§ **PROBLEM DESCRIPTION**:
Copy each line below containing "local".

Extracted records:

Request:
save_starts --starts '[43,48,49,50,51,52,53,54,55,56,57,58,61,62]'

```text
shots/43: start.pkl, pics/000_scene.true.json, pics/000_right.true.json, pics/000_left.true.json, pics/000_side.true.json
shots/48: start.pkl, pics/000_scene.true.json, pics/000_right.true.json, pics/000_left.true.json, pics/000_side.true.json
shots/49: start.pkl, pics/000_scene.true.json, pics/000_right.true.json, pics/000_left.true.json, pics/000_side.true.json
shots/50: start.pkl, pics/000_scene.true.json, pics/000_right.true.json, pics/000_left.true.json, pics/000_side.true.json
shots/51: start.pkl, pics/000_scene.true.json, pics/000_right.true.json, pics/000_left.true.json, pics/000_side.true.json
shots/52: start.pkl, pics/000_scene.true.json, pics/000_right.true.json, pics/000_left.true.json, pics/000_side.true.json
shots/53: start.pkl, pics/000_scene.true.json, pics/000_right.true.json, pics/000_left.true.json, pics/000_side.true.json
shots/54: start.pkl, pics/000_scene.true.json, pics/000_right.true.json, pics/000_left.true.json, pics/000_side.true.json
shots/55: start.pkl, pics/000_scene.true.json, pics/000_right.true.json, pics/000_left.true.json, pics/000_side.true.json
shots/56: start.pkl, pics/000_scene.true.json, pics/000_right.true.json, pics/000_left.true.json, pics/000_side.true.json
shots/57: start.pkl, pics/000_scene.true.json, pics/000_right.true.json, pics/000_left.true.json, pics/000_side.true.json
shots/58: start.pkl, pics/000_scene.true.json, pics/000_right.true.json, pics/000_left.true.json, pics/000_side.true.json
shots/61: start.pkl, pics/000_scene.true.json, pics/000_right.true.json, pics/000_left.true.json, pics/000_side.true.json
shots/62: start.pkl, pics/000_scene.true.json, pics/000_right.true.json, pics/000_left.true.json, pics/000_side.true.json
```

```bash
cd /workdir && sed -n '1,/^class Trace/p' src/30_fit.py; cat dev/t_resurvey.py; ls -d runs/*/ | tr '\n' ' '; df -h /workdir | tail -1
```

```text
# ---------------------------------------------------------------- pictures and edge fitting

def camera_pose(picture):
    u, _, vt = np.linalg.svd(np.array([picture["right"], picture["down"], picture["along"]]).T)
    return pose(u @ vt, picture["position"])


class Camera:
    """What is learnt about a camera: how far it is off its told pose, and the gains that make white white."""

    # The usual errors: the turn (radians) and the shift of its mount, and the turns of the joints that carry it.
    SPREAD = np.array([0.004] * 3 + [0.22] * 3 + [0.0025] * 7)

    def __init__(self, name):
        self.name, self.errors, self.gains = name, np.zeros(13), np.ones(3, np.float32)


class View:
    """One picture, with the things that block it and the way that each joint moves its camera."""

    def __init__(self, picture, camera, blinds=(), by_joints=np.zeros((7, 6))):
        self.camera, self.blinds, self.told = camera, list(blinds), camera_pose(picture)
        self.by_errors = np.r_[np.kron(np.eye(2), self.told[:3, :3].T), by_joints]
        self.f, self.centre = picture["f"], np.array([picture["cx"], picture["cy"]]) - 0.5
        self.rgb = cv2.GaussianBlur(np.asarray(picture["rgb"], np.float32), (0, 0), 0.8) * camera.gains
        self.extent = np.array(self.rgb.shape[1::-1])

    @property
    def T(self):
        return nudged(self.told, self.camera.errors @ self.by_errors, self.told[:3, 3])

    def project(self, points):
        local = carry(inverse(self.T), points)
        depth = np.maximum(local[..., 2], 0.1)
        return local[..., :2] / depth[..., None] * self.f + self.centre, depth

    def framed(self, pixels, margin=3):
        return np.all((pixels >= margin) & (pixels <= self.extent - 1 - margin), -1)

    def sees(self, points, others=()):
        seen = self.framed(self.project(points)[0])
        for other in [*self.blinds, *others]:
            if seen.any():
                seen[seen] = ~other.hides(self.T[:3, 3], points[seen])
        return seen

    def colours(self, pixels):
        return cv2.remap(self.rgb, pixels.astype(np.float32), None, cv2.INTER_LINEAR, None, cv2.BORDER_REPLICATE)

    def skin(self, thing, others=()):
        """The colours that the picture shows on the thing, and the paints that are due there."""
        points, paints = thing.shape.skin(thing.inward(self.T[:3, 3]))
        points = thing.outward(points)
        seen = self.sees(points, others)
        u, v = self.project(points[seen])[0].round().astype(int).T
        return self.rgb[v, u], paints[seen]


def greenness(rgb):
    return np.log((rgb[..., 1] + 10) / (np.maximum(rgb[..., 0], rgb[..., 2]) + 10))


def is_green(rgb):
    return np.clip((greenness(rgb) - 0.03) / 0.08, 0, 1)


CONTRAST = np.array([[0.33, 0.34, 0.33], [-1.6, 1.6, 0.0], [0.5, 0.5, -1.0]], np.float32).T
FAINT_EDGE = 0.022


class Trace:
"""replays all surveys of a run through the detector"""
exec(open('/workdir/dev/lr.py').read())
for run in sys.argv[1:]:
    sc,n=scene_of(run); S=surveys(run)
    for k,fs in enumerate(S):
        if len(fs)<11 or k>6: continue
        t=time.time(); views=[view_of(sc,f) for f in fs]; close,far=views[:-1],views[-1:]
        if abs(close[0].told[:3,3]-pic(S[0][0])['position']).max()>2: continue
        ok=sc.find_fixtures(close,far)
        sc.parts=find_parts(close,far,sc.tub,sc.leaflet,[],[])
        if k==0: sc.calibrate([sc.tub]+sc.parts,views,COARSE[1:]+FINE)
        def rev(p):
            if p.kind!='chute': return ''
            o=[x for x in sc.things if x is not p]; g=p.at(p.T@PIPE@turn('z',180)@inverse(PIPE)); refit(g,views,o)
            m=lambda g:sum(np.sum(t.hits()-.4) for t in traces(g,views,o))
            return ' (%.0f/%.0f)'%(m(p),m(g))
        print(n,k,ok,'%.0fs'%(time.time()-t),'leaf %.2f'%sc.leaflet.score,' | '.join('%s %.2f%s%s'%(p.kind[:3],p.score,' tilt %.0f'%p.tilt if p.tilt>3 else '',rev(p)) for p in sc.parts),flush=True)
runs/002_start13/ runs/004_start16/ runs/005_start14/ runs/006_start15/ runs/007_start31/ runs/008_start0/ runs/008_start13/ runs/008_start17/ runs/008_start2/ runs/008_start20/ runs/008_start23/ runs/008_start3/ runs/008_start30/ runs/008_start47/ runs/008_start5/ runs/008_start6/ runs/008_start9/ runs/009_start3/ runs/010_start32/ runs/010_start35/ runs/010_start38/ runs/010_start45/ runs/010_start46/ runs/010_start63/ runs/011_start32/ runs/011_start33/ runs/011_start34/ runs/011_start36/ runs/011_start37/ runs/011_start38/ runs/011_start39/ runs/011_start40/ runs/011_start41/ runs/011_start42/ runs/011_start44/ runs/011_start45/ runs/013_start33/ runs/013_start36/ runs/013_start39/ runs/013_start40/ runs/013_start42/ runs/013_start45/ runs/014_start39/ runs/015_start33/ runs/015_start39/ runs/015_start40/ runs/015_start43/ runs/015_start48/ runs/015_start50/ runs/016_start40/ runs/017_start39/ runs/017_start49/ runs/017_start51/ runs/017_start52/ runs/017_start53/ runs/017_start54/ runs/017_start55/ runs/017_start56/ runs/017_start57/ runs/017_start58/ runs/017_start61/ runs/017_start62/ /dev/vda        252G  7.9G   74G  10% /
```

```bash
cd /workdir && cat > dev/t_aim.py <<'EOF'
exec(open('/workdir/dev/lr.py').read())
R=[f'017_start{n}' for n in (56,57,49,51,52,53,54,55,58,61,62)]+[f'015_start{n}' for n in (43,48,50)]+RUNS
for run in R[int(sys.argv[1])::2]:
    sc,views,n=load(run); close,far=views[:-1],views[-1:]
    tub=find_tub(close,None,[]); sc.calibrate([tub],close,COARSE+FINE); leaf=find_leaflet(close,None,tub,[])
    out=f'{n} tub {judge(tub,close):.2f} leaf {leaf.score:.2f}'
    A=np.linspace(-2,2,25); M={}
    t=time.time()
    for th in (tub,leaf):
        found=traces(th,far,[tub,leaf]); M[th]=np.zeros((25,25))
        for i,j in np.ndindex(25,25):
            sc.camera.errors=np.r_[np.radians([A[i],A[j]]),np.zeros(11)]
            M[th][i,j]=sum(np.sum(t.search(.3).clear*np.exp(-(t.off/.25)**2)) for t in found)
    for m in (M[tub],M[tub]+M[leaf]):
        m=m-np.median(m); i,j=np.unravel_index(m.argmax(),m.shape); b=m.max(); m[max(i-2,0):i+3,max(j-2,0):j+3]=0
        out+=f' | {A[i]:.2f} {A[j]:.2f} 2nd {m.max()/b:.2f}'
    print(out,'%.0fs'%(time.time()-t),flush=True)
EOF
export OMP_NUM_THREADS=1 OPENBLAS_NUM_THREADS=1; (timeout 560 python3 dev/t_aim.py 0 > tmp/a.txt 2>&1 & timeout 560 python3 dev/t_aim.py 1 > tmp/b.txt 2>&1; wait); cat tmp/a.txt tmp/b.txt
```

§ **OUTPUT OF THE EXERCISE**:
        local = carry(inverse(self.T), points)
        depth = np.maximum(local[..., 2], 0.1)
        return local[..., :2] / depth[..., None] * self.f + self.centre, depth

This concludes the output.